Update, October 14, 2020: The fourth and last theorem leading up to the launch of the all-new V4 engine set to happen tomorrow isn't as revealing as the previous ones.
This time, Ducati plays on the emotions and describes an engine that excites. The new engine will feature the same Twin Pulse firing order as the other V4, but be adapted for touring rather than high-performance—hence the name "V4 Granturismo".
The fourth theorems are now up and the new engine will debut on October 15. See you there!
Update, October 9, 2020: Ducati revealed the third clue about the overhauled V4 engine expected to power the upcoming new Multistrada. This time, the team apparently managed to extend the bike's maintenance intervals even further.
At the moment, the Multistrada 1260 can go a little over 9,300 miles between oil changes and a staggering 18,640 miles between "Desmo Services" (a more significant check-up that includes not only an oil change but also a valve inspection, among other things).
The new theorem unveiled on October 8, 2020, cleverly titled "The world is not enough" adds that "The earth’s circumference is 24,901 miles across.

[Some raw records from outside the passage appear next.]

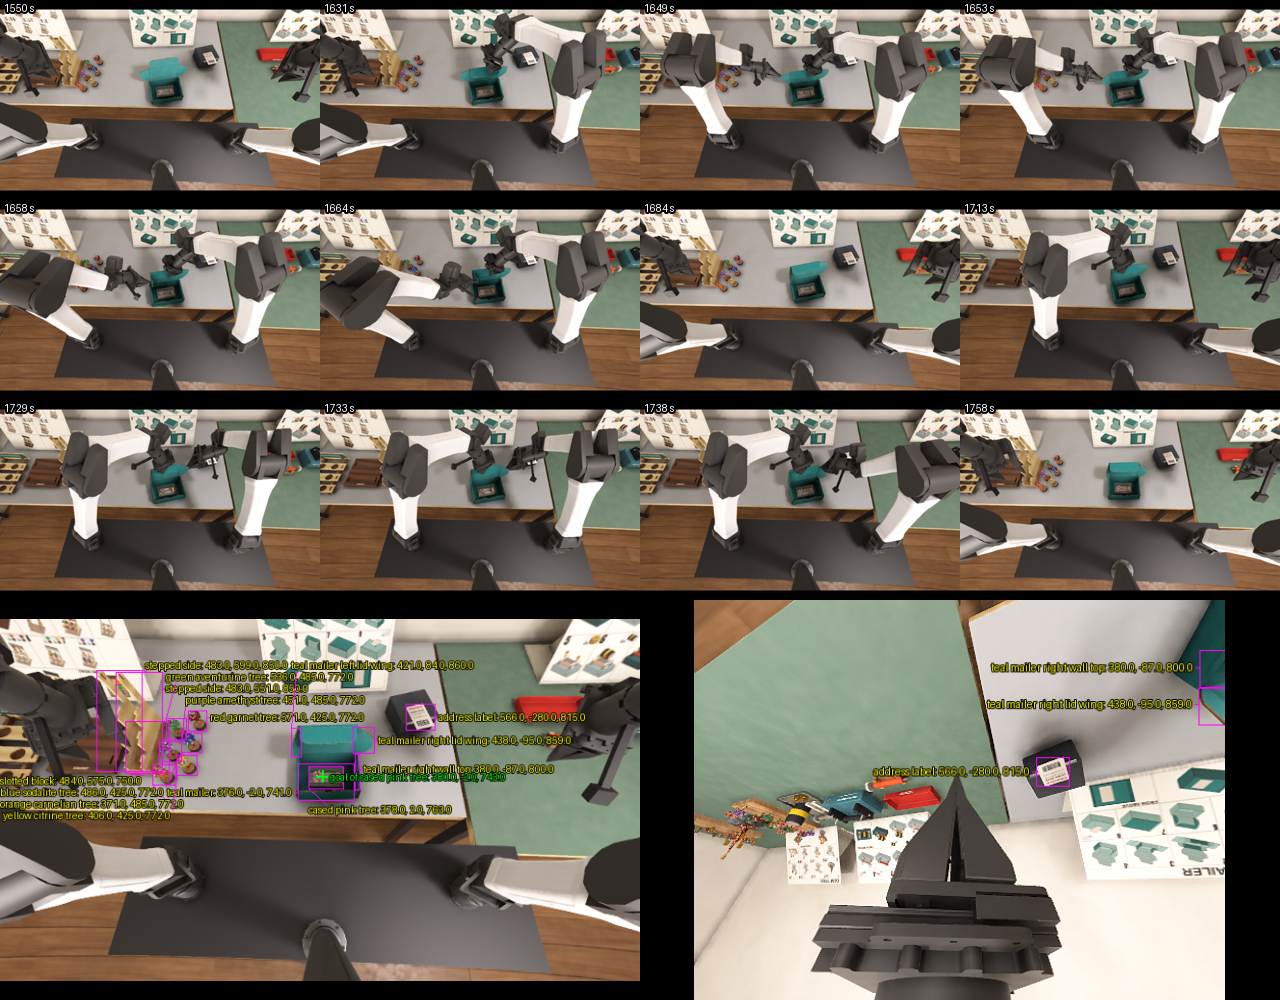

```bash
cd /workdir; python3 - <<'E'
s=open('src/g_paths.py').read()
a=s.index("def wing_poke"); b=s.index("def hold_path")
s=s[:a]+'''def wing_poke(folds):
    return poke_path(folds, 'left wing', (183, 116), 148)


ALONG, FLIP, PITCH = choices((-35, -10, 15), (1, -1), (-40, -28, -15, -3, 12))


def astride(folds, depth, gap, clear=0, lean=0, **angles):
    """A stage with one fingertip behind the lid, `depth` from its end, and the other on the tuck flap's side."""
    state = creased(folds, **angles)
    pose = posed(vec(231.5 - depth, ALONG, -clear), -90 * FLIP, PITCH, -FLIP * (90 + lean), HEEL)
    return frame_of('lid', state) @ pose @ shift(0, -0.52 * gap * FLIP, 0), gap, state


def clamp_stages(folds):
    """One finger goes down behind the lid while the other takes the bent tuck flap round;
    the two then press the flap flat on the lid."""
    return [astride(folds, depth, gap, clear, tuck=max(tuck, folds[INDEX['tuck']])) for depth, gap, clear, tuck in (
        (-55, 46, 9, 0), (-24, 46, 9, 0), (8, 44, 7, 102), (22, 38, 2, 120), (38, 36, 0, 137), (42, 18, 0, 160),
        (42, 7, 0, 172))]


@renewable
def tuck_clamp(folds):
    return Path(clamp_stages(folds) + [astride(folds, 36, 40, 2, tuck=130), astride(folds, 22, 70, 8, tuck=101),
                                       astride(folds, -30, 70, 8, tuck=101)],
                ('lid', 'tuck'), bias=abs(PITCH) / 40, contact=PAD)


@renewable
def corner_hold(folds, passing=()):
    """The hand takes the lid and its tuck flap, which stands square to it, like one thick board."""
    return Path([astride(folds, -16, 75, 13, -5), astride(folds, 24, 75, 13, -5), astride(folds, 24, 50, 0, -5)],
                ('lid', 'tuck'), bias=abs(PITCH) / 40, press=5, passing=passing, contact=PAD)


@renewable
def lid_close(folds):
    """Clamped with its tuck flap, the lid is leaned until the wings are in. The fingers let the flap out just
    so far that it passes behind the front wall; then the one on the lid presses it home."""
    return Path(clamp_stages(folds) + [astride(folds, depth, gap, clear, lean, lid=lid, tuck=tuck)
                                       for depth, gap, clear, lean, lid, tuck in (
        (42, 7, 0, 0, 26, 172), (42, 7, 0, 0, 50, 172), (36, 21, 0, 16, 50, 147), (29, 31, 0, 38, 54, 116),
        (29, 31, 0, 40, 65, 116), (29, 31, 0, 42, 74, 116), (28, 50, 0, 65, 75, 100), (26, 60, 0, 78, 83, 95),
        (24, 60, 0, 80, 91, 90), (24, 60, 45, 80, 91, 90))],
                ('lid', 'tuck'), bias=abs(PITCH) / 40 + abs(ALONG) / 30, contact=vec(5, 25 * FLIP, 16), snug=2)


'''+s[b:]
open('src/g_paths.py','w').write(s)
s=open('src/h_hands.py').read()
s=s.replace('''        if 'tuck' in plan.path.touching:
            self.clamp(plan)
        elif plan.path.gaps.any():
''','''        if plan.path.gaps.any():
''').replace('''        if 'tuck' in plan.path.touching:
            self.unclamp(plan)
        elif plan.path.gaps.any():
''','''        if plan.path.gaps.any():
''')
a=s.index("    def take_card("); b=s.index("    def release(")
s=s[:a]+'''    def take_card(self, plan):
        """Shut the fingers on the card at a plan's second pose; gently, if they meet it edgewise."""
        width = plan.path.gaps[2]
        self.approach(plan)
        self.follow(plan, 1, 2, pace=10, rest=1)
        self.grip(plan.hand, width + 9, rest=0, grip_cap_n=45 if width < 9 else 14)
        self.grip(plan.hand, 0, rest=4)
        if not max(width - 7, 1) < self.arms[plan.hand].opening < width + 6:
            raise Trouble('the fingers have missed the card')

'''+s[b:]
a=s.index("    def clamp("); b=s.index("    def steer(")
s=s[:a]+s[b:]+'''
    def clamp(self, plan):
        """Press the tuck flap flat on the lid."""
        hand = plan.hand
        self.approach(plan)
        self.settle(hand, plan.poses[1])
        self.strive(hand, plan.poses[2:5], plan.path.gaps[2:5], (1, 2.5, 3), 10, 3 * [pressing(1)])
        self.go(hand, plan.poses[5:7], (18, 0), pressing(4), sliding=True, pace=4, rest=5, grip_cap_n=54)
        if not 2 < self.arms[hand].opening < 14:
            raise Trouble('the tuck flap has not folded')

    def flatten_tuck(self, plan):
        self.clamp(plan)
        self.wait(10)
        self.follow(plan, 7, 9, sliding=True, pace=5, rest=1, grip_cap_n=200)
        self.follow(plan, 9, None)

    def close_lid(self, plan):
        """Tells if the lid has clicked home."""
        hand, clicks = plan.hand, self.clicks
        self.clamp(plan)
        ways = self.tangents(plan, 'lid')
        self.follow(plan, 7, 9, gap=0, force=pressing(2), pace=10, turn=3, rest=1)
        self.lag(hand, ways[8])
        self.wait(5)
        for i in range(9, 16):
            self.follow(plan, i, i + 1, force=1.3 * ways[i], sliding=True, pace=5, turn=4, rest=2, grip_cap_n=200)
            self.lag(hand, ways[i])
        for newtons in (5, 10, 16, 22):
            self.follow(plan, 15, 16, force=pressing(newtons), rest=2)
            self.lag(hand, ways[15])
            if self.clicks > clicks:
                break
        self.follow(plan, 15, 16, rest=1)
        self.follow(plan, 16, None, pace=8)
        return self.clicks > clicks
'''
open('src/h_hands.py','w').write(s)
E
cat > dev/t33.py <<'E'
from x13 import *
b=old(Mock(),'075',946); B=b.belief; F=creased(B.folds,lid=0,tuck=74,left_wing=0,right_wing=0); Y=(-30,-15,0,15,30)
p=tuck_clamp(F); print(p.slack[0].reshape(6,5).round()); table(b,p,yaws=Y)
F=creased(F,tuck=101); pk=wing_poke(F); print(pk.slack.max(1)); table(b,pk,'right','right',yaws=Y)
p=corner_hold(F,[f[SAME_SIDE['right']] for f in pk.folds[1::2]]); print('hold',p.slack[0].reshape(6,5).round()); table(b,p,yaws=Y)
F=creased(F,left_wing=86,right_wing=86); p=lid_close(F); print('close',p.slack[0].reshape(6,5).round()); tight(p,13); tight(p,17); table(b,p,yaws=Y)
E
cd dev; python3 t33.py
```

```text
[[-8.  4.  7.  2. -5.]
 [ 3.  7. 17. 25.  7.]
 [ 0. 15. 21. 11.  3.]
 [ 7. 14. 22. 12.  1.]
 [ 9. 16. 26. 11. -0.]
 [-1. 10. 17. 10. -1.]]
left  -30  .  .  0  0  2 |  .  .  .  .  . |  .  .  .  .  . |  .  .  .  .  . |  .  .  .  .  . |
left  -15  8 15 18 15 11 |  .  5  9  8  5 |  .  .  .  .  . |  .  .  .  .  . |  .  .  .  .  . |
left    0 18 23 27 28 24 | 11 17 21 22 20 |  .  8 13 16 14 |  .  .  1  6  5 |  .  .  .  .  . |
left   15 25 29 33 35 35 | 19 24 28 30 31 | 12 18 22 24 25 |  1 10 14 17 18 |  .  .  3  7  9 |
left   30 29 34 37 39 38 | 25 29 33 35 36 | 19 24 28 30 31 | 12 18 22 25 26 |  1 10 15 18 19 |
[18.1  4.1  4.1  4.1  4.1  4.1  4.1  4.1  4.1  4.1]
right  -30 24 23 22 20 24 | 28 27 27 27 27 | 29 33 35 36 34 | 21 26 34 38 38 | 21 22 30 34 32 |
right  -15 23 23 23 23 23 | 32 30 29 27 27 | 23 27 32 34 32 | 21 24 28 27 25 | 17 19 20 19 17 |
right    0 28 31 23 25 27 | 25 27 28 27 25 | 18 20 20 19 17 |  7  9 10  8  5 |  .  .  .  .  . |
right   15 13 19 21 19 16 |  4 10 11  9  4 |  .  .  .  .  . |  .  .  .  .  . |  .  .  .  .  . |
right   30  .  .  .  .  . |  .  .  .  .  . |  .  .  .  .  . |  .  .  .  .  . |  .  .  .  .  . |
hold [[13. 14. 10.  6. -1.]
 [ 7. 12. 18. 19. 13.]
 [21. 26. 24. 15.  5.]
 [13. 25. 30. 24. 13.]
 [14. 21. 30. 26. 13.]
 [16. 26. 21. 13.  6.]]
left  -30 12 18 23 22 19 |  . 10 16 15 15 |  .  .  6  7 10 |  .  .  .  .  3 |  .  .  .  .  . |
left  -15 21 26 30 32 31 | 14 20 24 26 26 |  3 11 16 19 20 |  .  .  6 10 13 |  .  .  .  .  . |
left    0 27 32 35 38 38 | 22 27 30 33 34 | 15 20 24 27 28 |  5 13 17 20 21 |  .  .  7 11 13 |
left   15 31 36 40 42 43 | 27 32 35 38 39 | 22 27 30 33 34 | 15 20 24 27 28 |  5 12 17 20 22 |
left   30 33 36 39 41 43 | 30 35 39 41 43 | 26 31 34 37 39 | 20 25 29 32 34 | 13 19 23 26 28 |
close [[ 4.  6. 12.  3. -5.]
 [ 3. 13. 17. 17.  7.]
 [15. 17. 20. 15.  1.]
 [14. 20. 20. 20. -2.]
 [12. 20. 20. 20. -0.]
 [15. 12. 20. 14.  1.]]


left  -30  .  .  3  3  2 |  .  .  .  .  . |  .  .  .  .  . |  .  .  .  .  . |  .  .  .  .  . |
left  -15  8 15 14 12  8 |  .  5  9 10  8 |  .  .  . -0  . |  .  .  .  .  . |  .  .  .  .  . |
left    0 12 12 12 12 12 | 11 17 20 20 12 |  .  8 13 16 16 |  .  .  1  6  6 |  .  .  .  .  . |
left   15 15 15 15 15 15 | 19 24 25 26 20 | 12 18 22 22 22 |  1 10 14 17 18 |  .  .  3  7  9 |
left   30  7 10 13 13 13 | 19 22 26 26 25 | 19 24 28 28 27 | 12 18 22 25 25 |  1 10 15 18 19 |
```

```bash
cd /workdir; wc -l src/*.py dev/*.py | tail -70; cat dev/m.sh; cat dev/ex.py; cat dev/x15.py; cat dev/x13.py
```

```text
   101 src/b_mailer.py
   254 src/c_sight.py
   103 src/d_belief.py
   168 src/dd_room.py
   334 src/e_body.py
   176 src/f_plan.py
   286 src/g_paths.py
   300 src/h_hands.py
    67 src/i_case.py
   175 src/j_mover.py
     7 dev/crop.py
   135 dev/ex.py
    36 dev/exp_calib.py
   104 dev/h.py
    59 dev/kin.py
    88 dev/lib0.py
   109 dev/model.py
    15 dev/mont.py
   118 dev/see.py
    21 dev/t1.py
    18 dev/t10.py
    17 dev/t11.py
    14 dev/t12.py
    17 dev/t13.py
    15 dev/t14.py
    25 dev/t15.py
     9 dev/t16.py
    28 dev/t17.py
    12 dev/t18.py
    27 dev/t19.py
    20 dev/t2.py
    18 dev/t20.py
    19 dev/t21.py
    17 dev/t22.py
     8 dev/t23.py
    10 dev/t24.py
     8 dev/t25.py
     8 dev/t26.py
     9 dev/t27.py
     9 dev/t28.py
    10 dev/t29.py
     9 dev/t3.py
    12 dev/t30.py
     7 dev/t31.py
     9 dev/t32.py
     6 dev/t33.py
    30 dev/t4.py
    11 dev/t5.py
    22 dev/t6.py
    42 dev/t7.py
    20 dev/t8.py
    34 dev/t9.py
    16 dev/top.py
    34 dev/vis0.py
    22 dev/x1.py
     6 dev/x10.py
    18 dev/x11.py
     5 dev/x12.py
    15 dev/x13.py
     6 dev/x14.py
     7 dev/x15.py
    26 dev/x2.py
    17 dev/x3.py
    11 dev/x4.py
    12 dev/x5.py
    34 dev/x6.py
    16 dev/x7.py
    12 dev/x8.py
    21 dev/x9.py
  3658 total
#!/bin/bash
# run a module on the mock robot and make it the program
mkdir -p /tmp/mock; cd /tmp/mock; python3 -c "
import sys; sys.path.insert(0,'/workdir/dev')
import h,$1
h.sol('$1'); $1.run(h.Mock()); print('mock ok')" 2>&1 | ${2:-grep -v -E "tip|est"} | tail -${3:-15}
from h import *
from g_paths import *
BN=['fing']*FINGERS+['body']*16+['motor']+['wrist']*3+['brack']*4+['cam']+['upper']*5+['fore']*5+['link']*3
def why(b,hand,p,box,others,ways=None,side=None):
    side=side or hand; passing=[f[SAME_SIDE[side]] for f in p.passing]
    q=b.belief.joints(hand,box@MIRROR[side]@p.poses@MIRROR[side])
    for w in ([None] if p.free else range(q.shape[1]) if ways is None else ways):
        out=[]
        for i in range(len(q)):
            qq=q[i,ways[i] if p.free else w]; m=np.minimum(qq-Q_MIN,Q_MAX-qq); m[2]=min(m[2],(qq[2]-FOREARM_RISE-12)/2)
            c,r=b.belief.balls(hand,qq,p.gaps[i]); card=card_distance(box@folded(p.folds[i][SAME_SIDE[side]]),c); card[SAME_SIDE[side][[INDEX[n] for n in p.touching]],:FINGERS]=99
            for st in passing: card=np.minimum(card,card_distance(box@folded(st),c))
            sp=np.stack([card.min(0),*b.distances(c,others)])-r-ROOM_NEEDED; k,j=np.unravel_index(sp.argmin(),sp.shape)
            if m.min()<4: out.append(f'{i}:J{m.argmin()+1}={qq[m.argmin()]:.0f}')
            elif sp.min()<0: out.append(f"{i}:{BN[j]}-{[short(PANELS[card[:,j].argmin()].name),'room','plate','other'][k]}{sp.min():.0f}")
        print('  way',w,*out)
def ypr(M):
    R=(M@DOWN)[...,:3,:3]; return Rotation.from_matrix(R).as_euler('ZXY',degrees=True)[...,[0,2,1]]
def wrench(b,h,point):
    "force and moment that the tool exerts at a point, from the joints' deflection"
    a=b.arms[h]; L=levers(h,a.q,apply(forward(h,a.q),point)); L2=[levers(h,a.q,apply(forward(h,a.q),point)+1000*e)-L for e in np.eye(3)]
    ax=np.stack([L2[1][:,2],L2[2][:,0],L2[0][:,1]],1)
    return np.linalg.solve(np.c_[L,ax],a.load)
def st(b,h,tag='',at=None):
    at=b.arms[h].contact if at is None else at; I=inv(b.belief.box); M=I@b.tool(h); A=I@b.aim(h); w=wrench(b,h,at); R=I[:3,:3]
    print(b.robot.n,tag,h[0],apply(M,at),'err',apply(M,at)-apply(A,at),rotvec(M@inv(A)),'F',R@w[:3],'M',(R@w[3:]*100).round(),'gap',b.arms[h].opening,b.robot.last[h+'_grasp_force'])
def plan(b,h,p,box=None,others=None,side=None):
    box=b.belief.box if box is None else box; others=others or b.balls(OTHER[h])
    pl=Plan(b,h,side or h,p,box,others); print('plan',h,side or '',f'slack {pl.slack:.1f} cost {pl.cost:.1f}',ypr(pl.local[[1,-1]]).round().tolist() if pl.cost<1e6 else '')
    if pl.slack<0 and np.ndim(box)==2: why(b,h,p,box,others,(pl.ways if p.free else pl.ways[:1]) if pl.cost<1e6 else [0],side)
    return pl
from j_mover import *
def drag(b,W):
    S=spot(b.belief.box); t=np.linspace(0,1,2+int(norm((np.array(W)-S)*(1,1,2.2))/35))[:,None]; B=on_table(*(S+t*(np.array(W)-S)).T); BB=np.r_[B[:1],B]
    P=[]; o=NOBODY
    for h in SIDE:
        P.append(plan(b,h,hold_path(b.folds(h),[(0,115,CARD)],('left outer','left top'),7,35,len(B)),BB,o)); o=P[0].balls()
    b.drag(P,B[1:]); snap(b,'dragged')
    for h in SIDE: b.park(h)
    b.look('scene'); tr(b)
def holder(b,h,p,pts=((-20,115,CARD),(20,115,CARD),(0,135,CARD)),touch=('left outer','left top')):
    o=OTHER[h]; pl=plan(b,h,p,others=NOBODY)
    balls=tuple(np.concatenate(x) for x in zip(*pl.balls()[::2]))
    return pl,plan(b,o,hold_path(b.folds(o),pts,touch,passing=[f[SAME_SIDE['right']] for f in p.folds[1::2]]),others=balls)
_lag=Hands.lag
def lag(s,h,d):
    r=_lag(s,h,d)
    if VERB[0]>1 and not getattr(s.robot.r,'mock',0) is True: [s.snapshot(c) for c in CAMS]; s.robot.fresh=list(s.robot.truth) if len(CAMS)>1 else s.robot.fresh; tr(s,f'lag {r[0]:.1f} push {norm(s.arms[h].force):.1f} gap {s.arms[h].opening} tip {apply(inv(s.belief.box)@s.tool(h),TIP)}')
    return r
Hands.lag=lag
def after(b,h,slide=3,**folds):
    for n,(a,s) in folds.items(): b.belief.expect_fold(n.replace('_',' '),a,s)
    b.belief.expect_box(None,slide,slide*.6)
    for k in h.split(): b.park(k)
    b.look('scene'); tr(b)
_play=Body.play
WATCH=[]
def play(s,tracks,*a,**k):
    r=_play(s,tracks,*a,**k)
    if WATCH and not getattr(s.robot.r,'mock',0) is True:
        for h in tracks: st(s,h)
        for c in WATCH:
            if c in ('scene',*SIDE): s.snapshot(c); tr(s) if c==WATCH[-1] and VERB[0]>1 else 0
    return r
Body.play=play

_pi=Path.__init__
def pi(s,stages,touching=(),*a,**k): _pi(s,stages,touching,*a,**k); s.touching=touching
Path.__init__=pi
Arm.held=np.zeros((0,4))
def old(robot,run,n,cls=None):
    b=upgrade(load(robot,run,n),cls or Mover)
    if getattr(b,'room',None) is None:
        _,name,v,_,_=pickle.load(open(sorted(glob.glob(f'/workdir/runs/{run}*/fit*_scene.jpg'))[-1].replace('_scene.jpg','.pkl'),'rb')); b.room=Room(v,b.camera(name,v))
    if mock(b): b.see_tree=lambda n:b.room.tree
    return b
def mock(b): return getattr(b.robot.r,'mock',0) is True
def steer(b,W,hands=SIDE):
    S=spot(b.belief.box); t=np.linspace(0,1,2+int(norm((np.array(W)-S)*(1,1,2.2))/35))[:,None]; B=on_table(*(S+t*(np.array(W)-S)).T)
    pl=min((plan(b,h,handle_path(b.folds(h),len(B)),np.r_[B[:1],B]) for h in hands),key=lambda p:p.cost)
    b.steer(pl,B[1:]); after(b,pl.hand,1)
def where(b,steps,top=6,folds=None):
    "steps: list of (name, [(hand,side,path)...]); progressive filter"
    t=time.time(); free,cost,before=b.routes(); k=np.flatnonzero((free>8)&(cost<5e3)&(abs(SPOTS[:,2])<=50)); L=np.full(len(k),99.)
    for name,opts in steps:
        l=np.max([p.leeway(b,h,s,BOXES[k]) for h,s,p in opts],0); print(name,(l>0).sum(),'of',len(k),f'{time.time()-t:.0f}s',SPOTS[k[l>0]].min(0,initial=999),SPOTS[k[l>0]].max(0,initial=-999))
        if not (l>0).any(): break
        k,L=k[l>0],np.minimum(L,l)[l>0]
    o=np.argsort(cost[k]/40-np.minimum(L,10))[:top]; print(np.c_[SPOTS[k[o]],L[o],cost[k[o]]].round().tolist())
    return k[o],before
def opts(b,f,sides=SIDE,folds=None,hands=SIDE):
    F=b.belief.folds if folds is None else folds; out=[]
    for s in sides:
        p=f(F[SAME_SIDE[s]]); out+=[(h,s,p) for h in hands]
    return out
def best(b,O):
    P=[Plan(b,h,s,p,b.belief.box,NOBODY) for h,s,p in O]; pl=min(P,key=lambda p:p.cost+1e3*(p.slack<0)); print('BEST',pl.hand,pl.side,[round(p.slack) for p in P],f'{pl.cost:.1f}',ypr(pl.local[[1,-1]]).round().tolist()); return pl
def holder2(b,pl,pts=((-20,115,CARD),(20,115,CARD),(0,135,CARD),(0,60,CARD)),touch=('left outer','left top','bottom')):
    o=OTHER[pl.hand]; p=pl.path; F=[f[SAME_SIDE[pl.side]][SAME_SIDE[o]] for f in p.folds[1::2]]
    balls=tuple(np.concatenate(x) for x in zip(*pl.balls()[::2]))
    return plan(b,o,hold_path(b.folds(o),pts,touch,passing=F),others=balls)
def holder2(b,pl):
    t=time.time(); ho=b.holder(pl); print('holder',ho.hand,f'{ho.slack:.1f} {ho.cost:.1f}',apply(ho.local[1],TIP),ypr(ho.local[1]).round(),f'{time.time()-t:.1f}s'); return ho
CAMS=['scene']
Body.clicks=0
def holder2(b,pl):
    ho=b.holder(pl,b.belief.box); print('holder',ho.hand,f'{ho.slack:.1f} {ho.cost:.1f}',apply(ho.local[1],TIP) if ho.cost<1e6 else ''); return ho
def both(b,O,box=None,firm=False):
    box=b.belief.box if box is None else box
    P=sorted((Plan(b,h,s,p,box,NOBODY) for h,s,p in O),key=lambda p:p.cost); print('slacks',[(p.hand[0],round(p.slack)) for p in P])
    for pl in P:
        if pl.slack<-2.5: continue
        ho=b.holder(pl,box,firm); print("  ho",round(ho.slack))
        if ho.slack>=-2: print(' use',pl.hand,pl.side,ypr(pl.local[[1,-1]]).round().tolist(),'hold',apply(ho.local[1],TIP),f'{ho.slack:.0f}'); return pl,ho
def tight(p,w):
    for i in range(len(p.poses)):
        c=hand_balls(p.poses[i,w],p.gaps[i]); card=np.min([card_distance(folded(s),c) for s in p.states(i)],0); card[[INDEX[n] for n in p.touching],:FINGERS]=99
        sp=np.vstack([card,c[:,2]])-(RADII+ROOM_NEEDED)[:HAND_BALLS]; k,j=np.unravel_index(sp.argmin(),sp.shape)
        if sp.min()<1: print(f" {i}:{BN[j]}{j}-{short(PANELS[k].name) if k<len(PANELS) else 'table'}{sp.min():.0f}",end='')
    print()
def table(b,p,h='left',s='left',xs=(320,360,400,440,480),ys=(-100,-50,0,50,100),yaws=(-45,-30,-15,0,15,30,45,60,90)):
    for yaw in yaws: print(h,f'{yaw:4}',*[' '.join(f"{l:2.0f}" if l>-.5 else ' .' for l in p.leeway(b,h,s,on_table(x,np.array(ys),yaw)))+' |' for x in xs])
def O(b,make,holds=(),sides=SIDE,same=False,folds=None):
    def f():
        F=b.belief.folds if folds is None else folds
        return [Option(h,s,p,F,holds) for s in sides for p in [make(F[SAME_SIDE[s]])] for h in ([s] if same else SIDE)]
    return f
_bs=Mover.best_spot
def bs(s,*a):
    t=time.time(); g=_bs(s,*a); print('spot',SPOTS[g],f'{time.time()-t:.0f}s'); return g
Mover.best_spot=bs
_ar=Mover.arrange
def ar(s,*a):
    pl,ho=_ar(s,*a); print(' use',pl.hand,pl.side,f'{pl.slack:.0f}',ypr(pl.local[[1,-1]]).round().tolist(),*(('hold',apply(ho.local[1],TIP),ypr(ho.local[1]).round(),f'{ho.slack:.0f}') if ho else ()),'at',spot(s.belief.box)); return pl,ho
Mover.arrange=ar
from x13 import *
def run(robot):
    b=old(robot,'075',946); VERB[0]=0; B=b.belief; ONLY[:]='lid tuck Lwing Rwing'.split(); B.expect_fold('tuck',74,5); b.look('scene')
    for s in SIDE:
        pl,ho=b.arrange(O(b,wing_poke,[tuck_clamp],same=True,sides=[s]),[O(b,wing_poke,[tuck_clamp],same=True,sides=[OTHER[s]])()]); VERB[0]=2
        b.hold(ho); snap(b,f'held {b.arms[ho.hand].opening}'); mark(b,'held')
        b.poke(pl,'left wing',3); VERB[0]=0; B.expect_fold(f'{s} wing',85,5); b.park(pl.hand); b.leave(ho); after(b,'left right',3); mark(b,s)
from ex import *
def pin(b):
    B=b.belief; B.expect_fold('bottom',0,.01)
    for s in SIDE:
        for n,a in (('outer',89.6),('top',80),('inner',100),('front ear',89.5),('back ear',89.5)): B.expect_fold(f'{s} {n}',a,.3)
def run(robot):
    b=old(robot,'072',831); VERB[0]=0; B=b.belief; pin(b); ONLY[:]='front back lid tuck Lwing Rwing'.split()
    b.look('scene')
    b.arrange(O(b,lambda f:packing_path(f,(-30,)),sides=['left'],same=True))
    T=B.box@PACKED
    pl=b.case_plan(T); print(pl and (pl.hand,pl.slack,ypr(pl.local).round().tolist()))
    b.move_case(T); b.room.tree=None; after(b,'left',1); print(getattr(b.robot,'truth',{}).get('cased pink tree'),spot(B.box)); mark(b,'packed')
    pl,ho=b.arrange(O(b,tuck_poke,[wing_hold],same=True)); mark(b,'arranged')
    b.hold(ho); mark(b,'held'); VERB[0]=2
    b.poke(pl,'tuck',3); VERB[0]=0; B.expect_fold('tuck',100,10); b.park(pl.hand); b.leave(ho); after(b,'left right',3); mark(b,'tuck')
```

Try 37,300 miles." This clue obviously suggests that Ducati managed to double the Desmo Service's intervals.
Rumors that the new four-pot mill would require less maintenance were already making the rounds but this seems to confirm them. We have one last clue coming next week on the 13th before the engine is unveiled on the 15th and the new bike, on November 4.
Update, October 4, 2020: Ducati unveiled its "Change Paradigm" second theorem. The second of four clue goes as follows: "The power is smooth... and thrilling on demand."
On its Italian site, Ducati confirmed that the updated Multi's output is rated at 170 horsepower, with a delivery described as "Vigorous, smooth, and always ready when it's needed. For a unique, more "Ducati" character in the low, mid, and high range."
We already know that Ducati thoroughly overhauled its four-pot engine to adapt it to the needs of the Multistrada's audience. While we, of course, don't have formal displacement numbers yet, rumors based on the upcoming model's VIN number suggest the new Multi will use a 1,198cc version of the V4 engine.
The teaser image has also been updated to include black sand and connecting rods.
Original article follows.
On September 28, 2020, Ducati shared a new teaser image on its social media, hinting at the introduction of a new engine on October 15. The image of four pistons comes with a link to a “Change Paradigm” landing page that details the impending arrival of a new V4 which suggests that the new Multistrada V4 is coming. Not only is that the only V4 we know for sure is in development at Ducati’s but the road and dirt pictures on the landing page also seem to point at a new adventure-tourer.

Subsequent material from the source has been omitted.